2) L’échec de l’amour et la « renaissance » :

Le poème évoque l’échec amoureux et la désillusion : « la fausseté de l’amour même », « le faux amour », « me rendirent si malheureux », les regrets « regrets sur quoi l’enfer se fonde », mais aussi le désir d'oublier : "Mon beau navire ô ma mémoire...", et de congédier les regrets : « revienne le soleil de Pâques », - "Pâques" (en hébreu Pessa'h = "passage") est la  commémoration dans le judaïsme du passage de la Mer Rouge et de la libération du peuple juif  du "joug de la servitude" en Egypte et, dans le christianisme,  de la Résurrection du Christ, de sa victoire sur la mort.  Ces deux fêtes (joyeuses), Pessa'h et Pâques ont lieu au Printemps.

« Adieu faux amour confondu… »  : le poète se résout à la perte de la femme aimée et aspire à un nouvel amour.

L’avant dernier quintile reprend le thème biblique de la Terre Promise - on peut parler ici d'isotopie (« Chanaan ») dans une vision onirique, à la fois cosmique, aquatique, enivrée et sensuelle. Le poète établit une série d'associations (irradiations) entre la voie lactée ("voie lactée" = galaxie", du grec "gala", "lait"), le pays de Canaan ("là où coule le lait et le miel"), la blancheur  laiteuse des corps féminins et l'idée que le destin humain (heureux ou malheureux) est soumis au décret des étoiles.

Le dernier vers évoque le renouveau printanier (« un jour d’avril ») après les brouillards de l’automne et les étangs glacés de l'hiver ; le poème se clôt sur une note optimiste et joyeuse ("J’ai chanté ma joie bien-aimée") et fait retour à la dédicace à Paul Léautaud (le thème du phénix qui renaît de ses cendres). 

Conclusion :

L’expression de l’échec amoureux, qui est une constante dans l’œuvre d’Apollinaire, se traduit par un lyrisme neuf et personnel. "Le Mal-Aimé, ce héros que nous suivons à travers le temps et l'espace sous le flux et le reflux éternel de la Voie lactée est, lui aussi, un héros exceptionnel.
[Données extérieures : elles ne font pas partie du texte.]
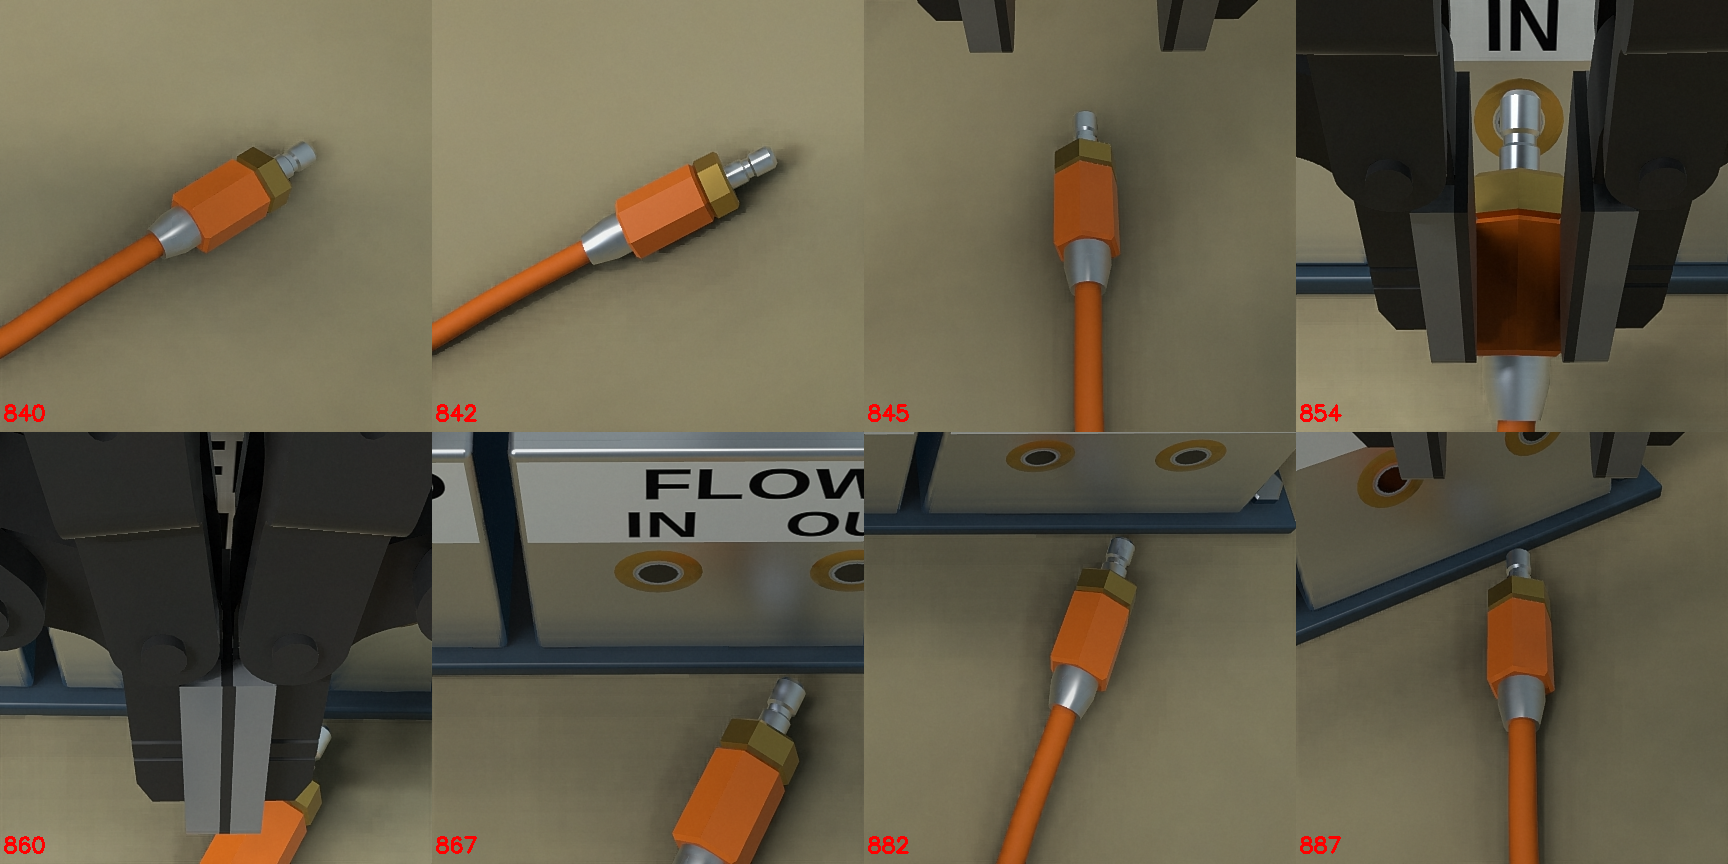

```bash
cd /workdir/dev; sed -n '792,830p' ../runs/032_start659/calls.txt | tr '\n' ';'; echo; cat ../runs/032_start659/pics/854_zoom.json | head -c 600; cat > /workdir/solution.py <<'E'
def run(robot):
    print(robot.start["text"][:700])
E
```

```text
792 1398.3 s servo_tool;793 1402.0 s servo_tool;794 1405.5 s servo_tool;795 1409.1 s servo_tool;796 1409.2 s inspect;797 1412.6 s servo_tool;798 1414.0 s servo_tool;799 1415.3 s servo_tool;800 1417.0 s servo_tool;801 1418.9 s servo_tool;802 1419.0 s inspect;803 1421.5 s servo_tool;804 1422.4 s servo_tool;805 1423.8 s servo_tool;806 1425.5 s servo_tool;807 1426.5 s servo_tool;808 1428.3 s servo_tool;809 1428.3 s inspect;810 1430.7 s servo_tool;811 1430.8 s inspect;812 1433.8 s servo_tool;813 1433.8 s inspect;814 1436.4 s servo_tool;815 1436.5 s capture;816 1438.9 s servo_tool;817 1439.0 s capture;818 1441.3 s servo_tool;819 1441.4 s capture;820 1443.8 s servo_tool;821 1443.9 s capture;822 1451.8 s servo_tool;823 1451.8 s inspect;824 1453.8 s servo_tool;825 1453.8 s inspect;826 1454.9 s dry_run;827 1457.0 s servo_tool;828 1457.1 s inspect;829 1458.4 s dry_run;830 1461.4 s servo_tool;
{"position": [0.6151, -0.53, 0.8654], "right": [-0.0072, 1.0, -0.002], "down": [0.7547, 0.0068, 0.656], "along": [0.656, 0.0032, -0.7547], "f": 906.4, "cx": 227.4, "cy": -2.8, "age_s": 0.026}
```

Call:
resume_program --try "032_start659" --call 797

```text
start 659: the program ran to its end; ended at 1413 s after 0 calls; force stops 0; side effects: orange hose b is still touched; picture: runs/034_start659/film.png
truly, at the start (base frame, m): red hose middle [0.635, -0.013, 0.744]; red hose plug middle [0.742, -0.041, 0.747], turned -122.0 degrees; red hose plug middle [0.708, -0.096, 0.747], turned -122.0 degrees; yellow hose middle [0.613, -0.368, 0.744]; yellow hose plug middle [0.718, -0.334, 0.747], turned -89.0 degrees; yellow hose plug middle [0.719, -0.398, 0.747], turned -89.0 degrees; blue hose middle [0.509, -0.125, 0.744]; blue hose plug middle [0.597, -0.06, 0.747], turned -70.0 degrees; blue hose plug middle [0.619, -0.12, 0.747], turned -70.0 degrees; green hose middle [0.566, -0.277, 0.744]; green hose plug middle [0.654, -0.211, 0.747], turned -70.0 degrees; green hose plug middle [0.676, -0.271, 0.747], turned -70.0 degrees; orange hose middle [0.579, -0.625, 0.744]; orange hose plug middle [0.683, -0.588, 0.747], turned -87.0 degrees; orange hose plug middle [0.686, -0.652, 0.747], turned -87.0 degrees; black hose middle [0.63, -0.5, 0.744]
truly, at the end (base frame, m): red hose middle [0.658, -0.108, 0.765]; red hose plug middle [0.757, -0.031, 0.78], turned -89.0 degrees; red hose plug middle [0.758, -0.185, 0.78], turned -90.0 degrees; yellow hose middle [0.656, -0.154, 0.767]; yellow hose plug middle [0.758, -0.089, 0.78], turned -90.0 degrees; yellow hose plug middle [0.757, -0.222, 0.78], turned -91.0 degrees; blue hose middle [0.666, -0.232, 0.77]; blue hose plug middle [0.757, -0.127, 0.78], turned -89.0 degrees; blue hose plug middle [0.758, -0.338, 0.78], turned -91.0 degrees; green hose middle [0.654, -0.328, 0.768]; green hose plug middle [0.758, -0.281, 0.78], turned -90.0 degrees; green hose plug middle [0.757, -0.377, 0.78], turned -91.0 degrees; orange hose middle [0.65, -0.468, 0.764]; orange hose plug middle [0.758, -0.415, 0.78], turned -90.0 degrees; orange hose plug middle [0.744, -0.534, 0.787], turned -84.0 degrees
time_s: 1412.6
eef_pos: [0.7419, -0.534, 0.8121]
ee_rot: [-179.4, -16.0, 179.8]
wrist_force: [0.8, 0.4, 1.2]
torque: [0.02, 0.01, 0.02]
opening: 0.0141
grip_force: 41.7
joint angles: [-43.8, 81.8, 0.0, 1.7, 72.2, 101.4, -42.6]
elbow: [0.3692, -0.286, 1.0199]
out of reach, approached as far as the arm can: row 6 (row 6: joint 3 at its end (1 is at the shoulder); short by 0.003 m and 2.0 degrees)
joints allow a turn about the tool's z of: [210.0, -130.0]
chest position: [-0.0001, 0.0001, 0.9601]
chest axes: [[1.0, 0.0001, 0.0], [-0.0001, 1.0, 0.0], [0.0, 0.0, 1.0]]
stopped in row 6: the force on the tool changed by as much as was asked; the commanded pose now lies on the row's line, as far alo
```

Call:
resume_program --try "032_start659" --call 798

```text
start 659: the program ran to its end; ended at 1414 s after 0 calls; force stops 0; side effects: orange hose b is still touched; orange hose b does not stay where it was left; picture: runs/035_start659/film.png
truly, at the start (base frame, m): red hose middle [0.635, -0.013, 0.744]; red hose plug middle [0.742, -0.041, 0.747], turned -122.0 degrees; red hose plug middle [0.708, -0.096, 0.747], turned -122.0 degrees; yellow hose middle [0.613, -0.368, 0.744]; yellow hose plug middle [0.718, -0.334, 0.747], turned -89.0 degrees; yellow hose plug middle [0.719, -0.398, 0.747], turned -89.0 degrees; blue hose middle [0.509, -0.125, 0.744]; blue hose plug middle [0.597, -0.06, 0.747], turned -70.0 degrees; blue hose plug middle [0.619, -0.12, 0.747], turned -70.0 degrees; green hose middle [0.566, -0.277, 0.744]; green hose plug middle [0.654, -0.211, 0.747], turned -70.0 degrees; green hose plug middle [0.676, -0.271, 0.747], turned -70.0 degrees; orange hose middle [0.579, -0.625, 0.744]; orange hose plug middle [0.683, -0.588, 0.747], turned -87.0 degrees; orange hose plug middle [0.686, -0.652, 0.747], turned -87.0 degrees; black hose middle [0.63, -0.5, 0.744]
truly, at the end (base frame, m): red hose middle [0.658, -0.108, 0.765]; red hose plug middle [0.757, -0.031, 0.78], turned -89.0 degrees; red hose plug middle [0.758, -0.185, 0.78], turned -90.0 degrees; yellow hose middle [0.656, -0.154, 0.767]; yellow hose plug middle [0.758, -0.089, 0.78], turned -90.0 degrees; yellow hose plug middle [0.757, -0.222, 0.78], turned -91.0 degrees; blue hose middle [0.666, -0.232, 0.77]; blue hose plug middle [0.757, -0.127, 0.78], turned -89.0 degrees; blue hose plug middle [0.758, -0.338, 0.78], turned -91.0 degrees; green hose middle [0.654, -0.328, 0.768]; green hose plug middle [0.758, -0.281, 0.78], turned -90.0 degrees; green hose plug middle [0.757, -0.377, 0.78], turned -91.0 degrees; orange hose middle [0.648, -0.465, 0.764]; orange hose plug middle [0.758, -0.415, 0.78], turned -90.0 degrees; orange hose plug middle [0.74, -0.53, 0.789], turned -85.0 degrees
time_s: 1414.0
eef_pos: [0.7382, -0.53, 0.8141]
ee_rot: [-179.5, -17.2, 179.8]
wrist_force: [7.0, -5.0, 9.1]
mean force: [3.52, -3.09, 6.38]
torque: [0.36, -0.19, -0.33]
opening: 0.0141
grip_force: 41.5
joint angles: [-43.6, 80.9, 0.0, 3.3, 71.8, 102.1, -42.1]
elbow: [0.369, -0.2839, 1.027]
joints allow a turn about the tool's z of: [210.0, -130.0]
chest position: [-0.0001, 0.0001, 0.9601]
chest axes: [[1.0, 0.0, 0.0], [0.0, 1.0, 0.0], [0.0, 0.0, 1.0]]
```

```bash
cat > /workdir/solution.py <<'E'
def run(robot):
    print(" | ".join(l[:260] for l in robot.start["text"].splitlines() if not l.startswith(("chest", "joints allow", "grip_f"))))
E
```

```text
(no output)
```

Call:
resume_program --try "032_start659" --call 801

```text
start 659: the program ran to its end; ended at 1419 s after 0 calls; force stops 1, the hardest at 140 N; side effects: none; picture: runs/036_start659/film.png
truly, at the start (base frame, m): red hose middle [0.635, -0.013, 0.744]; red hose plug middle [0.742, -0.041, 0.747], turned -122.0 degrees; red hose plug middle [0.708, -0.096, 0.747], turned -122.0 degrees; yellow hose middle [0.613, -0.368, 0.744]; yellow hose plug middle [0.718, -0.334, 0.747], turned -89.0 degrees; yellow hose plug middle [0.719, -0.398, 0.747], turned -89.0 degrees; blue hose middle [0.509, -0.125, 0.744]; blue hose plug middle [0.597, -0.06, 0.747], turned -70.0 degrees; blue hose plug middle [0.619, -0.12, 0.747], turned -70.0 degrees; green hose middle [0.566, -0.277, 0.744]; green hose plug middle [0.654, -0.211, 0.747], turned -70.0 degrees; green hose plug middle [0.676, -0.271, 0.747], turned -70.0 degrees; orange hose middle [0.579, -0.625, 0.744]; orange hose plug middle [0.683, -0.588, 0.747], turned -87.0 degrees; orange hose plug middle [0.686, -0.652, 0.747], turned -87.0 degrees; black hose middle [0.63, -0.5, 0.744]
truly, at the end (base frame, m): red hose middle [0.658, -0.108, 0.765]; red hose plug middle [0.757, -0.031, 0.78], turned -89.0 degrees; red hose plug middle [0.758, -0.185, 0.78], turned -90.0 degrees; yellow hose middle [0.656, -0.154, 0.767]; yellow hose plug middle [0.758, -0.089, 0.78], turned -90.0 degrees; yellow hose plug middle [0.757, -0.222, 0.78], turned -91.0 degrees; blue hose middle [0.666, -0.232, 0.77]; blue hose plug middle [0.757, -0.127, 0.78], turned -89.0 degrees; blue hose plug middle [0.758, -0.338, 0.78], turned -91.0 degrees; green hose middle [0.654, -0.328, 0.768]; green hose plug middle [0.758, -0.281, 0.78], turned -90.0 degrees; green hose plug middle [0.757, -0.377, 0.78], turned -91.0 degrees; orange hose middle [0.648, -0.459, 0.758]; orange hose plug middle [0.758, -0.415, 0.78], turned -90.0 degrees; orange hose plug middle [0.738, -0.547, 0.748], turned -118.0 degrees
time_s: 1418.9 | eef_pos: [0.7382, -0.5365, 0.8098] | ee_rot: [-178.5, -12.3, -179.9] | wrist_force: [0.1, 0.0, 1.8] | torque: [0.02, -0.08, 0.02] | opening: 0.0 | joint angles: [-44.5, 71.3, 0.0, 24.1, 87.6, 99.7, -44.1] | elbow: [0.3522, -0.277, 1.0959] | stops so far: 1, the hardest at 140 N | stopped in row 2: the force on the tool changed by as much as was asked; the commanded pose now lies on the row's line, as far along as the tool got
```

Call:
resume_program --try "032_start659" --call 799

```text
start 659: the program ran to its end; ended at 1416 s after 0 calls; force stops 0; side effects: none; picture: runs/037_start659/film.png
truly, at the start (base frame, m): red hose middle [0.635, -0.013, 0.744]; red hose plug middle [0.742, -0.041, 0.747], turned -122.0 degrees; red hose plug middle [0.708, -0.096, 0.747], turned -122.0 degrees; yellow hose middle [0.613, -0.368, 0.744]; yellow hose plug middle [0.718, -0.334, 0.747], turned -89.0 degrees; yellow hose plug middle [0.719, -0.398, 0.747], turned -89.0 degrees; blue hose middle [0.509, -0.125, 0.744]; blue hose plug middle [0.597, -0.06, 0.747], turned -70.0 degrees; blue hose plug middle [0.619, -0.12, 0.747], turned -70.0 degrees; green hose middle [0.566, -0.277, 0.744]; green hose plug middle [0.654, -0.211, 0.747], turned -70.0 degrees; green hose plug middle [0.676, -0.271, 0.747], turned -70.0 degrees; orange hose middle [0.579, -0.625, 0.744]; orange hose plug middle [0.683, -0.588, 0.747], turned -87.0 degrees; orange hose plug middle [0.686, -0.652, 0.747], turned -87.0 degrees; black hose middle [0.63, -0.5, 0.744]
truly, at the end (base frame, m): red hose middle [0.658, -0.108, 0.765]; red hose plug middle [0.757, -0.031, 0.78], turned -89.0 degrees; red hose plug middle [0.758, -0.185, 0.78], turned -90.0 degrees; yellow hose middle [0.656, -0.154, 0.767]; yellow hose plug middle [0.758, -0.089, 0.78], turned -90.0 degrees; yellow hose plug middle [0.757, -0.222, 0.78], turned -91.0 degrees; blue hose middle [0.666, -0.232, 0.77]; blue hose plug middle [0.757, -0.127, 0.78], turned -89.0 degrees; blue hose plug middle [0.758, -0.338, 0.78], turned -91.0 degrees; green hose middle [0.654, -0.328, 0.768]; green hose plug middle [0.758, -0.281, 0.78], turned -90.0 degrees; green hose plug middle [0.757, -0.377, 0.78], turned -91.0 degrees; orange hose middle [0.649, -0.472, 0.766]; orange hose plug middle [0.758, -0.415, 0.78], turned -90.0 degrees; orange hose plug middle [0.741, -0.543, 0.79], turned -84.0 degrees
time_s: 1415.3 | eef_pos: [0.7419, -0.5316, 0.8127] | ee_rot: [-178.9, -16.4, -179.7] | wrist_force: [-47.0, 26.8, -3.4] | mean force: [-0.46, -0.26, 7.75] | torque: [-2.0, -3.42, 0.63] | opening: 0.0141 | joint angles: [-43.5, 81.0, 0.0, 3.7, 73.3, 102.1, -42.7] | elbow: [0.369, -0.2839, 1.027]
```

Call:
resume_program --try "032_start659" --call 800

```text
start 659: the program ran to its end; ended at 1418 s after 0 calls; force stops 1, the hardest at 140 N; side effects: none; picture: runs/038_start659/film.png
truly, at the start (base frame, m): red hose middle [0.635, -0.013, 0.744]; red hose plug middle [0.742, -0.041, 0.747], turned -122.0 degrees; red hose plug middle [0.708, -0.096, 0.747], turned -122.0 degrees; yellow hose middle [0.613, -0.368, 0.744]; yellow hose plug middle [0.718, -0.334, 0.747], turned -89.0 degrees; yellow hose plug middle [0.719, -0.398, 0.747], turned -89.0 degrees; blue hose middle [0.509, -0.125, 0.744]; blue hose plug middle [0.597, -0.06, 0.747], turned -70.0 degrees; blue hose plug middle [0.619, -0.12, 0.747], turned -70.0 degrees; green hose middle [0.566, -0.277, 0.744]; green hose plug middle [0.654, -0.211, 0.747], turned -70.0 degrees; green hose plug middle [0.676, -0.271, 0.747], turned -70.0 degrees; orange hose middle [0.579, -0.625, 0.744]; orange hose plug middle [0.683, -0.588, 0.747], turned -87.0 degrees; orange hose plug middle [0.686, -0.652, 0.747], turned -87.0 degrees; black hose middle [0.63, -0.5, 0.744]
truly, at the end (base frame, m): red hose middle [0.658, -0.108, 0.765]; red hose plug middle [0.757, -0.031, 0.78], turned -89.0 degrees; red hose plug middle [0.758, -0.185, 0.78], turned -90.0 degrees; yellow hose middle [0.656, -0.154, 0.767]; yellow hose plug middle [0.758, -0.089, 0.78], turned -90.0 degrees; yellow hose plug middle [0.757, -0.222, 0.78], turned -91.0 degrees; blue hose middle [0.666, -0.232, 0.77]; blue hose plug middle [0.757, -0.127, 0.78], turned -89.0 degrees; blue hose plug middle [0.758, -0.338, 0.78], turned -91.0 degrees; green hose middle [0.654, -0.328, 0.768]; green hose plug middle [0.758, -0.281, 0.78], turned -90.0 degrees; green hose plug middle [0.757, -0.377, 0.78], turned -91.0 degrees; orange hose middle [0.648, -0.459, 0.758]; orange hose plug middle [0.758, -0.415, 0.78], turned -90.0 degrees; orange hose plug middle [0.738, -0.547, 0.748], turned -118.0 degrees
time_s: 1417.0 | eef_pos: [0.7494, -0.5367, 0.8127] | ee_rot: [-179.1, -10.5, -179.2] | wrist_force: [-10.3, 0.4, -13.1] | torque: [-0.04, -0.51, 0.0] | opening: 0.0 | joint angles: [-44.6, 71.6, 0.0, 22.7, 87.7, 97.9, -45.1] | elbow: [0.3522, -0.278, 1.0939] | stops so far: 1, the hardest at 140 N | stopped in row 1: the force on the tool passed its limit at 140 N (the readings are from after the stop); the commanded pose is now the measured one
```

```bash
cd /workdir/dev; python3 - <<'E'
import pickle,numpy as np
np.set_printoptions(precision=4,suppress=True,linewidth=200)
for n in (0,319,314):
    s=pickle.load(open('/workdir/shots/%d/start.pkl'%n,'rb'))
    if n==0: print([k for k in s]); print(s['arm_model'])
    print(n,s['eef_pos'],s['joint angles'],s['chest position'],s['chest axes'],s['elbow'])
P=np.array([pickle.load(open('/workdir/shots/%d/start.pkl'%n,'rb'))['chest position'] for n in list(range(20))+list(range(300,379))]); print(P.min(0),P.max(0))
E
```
Il n'est pas simplement cet alter ego que nous sommes accoutumés de trouver dans les poèmes lyriques : un homme comme nous le sommes tous, mais qui a le droit et le privilège de souffrir pour nous. Il n'est pas nous et ne cherche pas du tout à nous rejoindre. Nous avons affaire plutôt à une sorte de Merlin ou à un nouveau Juif errant." (Lockerbie)

Le Mal-Aimé (qui fut sans doute aussi ou plutôt un "Mal-Aimant") est à la fois exceptionnel et ordinaire. Assez ordinaire pour que le lecteur puisse s'identifier à lui, assez exceptionnel pour qu'il accepte de se laisser entraîner dans la blancheur enivrante de  la Voie lactée.